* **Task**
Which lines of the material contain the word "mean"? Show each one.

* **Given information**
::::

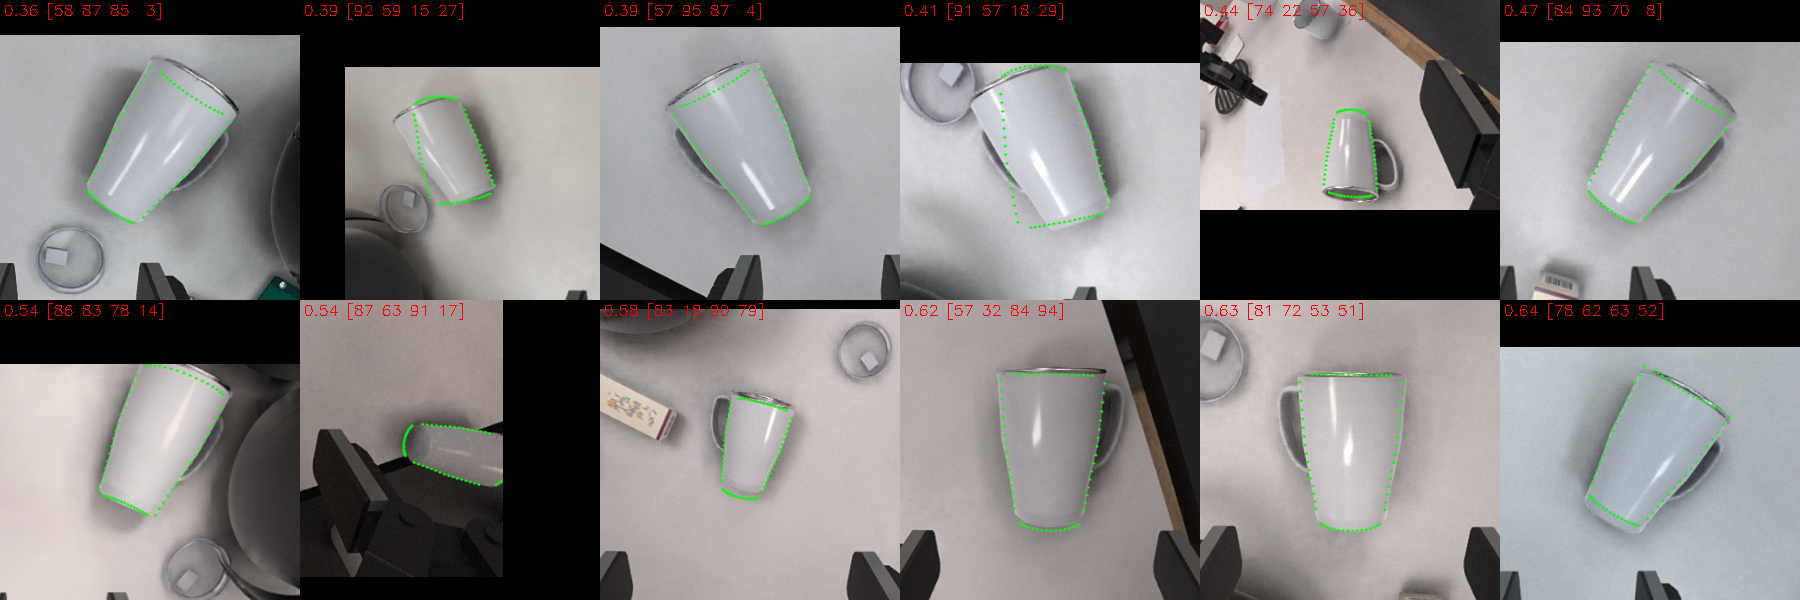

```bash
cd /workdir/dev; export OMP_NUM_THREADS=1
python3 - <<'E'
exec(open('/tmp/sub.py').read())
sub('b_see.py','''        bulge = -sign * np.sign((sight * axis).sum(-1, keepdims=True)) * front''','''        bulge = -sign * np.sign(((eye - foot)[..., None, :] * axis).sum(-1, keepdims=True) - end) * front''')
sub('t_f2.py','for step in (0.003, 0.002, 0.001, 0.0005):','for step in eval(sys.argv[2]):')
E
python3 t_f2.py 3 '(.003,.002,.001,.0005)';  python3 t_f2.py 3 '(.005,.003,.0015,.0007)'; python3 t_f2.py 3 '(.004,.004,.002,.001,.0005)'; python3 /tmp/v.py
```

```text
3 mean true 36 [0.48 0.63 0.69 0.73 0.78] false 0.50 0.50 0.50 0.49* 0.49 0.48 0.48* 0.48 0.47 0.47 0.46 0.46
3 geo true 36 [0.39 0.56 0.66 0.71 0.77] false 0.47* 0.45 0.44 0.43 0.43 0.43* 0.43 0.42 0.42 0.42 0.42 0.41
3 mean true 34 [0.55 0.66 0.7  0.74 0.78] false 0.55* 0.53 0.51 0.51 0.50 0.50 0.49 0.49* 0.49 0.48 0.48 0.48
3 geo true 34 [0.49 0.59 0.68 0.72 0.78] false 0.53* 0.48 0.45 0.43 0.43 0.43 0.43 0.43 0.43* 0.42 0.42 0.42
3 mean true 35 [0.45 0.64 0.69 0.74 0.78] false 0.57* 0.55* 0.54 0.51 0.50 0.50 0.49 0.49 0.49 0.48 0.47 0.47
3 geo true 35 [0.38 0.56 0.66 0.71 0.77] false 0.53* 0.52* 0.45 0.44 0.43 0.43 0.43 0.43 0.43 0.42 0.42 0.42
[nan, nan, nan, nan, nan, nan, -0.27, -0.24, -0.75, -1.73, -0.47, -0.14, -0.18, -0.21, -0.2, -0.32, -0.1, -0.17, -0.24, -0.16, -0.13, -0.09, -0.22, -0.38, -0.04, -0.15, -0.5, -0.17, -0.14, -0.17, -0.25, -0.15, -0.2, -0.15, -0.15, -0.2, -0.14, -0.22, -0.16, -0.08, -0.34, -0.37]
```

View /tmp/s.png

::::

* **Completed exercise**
3 mean true 36 [0.48 0.63 0.69 0.73 0.78] false 0.50 0.50 0.50 0.49* 0.49 0.48 0.48* 0.48 0.47 0.47 0.46 0.46
3 mean true 34 [0.55 0.66 0.7  0.74 0.78] false 0.55* 0.53 0.51 0.51 0.50 0.50 0.49 0.49* 0.49 0.48 0.48 0.48
3 mean true 35 [0.45 0.64 0.69 0.74 0.78] false 0.57* 0.55* 0.54 0.51 0.50 0.50 0.49 0.49 0.49 0.48 0.47 0.47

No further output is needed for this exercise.